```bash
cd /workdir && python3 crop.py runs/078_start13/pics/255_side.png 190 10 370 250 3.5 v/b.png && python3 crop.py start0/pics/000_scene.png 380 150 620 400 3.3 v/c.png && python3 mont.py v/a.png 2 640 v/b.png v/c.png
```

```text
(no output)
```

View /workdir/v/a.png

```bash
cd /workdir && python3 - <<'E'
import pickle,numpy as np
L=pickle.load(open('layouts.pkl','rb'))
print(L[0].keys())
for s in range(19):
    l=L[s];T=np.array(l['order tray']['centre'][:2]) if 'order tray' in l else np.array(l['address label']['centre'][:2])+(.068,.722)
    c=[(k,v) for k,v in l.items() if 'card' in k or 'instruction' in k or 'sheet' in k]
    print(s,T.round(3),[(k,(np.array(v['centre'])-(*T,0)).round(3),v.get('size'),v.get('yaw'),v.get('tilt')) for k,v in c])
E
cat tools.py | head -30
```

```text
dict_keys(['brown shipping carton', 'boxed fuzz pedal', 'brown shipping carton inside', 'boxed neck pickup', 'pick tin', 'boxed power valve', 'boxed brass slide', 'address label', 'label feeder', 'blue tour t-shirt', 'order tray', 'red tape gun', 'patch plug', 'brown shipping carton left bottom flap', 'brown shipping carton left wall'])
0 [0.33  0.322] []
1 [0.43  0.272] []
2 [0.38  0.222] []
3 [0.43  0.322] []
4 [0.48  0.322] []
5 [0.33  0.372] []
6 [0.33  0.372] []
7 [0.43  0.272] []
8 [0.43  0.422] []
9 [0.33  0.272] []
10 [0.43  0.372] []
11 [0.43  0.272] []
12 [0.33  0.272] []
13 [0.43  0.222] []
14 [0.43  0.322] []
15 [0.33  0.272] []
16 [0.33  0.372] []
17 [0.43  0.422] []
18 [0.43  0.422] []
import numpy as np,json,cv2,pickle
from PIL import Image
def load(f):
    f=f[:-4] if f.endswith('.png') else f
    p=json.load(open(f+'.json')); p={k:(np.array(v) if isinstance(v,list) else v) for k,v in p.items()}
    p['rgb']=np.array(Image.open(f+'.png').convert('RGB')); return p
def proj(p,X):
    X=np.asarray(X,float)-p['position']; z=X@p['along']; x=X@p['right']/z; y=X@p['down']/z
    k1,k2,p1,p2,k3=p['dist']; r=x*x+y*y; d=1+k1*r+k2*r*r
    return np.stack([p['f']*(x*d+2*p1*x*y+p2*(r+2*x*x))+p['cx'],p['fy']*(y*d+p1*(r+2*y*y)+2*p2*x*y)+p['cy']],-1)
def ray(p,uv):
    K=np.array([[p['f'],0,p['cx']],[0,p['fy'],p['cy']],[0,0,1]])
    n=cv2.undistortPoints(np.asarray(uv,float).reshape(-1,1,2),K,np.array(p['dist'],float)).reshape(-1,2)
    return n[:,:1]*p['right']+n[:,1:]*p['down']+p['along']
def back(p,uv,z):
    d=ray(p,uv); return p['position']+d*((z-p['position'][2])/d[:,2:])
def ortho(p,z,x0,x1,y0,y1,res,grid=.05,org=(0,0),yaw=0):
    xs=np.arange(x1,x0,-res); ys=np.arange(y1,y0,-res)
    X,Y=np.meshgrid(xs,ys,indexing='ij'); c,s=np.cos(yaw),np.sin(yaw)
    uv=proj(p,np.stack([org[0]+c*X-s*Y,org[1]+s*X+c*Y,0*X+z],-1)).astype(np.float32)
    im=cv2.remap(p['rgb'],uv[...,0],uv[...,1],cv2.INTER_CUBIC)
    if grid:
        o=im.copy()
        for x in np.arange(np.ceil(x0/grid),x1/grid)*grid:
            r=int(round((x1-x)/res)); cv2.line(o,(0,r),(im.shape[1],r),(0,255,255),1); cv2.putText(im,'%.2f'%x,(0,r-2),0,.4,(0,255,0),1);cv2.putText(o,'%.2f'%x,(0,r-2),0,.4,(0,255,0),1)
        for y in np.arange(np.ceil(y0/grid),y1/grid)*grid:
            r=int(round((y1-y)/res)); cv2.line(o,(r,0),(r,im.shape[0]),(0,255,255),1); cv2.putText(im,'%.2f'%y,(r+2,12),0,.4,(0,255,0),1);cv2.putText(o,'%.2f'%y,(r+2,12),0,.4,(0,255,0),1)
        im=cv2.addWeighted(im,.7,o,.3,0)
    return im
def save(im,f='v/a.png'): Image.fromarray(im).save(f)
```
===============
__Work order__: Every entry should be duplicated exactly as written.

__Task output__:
```bash
cd /workdir && python3 crop.py runs/078_start13/pics/255_side.png 190 10 370 250 3.5 v/b.png && python3 crop.py start0/pics/000_scene.png 380 150 620 400 3.3 v/c.png && python3 mont.py v/a.png 2 640 v/b.png v/c.png
```

```text
(no output)
```

View /workdir/v/a.png

```bash
cd /workdir && python3 - <<'E'
import pickle,numpy as np
L=pickle.load(open('layouts.pkl','rb'))
print(L[0].keys())
for s in range(19):
    l=L[s];T=np.array(l['order tray']['centre'][:2]) if 'order tray' in l else np.array(l['address label']['centre'][:2])+(.068,.722)
    c=[(k,v) for k,v in l.items() if 'card' in k or 'instruction' in k or 'sheet' in k]
    print(s,T.round(3),[(k,(np.array(v['centre'])-(*T,0)).round(3),v.get('size'),v.get('yaw'),v.get('tilt')) for k,v in c])
E
cat tools.py | head -30
```

```text
dict_keys(['brown shipping carton', 'boxed fuzz pedal', 'brown shipping carton inside', 'boxed neck pickup', 'pick tin', 'boxed power valve', 'boxed brass slide', 'address label', 'label feeder', 'blue tour t-shirt', 'order tray', 'red tape gun', 'patch plug', 'brown shipping carton left bottom flap', 'brown shipping carton left wall'])
0 [0.33  0.322] []
1 [0.43  0.272] []
2 [0.38  0.222] []
3 [0.43  0.322] []
4 [0.48  0.322] []
5 [0.33  0.372] []
6 [0.33  0.372] []
7 [0.43  0.272] []
8 [0.43  0.422] []
9 [0.33  0.272] []
10 [0.43  0.372] []
11 [0.43  0.272] []
12 [0.33  0.272] []
13 [0.43  0.222] []
14 [0.43  0.322] []
15 [0.33  0.272] []
16 [0.33  0.372] []
17 [0.43  0.422] []
18 [0.43  0.422] []
import numpy as np,json,cv2,pickle
from PIL import Image
def load(f):
    f=f[:-4] if f.endswith('.png') else f
    p=json.load(open(f+'.json')); p={k:(np.array(v) if isinstance(v,list) else v) for k,v in p.items()}
    p['rgb']=np.array(Image.open(f+'.png').convert('RGB')); return p
def proj(p,X):
    X=np.asarray(X,float)-p['position']; z=X@p['along']; x=X@p['right']/z; y=X@p['down']/z
    k1,k2,p1,p2,k3=p['dist']; r=x*x+y*y; d=1+k1*r+k2*r*r
    return np.stack([p['f']*(x*d+2*p1*x*y+p2*(r+2*x*x))+p['cx'],p['fy']*(y*d+p1*(r+2*y*y)+2*p2*x*y)+p['cy']],-1)
def ray(p,uv):
    K=np.array([[p['f'],0,p['cx']],[0,p['fy'],p['cy']],[0,0,1]])
    n=cv2.undistortPoints(np.asarray(uv,float).reshape(-1,1,2),K,np.array(p['dist'],float)).reshape(-1,2)
    return n[:,:1]*p['right']+n[:,1:]*p['down']+p['along']
def back(p,uv,z):
    d=ray(p,uv); return p['position']+d*((z-p['position'][2])/d[:,2:])
def ortho(p,z,x0,x1,y0,y1,res,grid=.05,org=(0,0),yaw=0):
    xs=np.arange(x1,x0,-res); ys=np.arange(y1,y0,-res)
    X,Y=np.meshgrid(xs,ys,indexing='ij'); c,s=np.cos(yaw),np.sin(yaw)
    uv=proj(p,np.stack([org[0]+c*X-s*Y,org[1]+s*X+c*Y,0*X+z],-1)).astype(np.float32)
    im=cv2.remap(p['rgb'],uv[...,0],uv[...,1],cv2.INTER_CUBIC)
    if grid:
        o=im.copy()
        for x in np.arange(np.ceil(x0/grid),x1/grid)*grid:
            r=int(round((x1-x)/res)); cv2.line(o,(0,r),(im.shape[1],r),(0,255,255),1); cv2.putText(im,'%.2f'%x,(0,r-2),0,.4,(0,255,0),1);cv2.putText(o,'%.2f'%x,(0,r-2),0,.4,(0,255,0),1)
        for y in np.arange(np.ceil(y0/grid),y1/grid)*grid:
            r=int(round((y1-y)/res)); cv2.line(o,(r,0),(r,im.shape[0]),(0,255,255),1); cv2.putText(im,'%.2f'%y,(r+2,12),0,.4,(0,255,0),1);cv2.putText(o,'%.2f'%y,(r+2,12),0,.4,(0,255,0),1)
        im=cv2.addWeighted(im,.7,o,.3,0)
    return im
def save(im,f='v/a.png'): Image.fromarray(im).save(f)
```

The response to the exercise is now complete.